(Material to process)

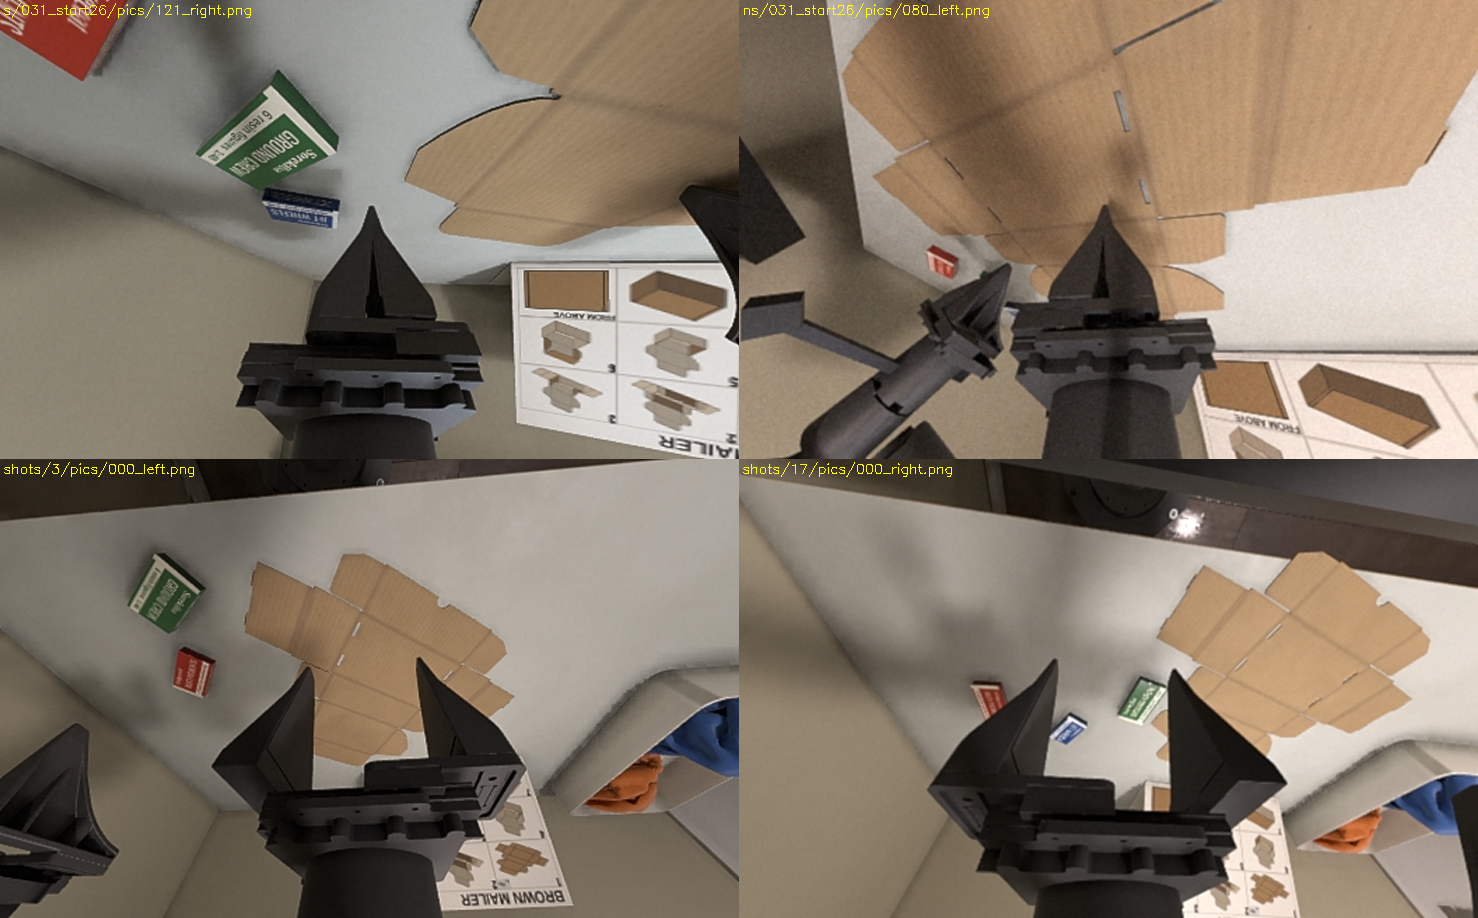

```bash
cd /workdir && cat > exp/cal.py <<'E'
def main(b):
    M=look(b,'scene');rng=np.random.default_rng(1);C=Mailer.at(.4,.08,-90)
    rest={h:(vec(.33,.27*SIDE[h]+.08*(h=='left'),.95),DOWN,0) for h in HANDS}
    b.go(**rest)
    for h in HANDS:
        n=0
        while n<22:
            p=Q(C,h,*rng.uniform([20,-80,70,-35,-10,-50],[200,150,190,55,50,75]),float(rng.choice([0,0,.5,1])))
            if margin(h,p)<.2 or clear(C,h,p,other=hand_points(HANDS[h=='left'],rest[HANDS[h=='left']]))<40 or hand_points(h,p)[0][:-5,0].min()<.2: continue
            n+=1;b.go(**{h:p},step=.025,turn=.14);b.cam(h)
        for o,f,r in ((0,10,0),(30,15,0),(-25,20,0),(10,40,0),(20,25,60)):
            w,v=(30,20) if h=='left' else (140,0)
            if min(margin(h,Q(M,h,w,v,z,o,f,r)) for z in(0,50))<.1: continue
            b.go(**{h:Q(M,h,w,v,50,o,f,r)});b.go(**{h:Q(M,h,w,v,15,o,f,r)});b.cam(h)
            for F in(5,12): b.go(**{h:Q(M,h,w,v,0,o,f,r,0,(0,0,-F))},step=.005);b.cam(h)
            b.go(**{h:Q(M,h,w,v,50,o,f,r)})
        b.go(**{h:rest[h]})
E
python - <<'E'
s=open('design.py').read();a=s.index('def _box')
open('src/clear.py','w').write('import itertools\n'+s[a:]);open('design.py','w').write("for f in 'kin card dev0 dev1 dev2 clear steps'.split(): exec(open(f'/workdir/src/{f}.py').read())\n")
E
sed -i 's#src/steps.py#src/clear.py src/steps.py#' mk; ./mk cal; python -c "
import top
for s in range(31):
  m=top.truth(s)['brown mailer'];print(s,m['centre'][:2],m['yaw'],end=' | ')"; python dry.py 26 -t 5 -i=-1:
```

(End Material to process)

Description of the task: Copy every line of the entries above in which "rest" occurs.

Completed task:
    rest={h:(vec(.33,.27*SIDE[h]+.08*(h=='left'),.95),DOWN,0) for h in HANDS}
    b.go(**rest)
            if margin(h,p)<.2 or clear(C,h,p,other=hand_points(HANDS[h=='left'],rest[HANDS[h=='left']]))<40 or hand_points(h,p)[0][:-5,0].min()<.2: continue
        b.go(**{h:rest[h]})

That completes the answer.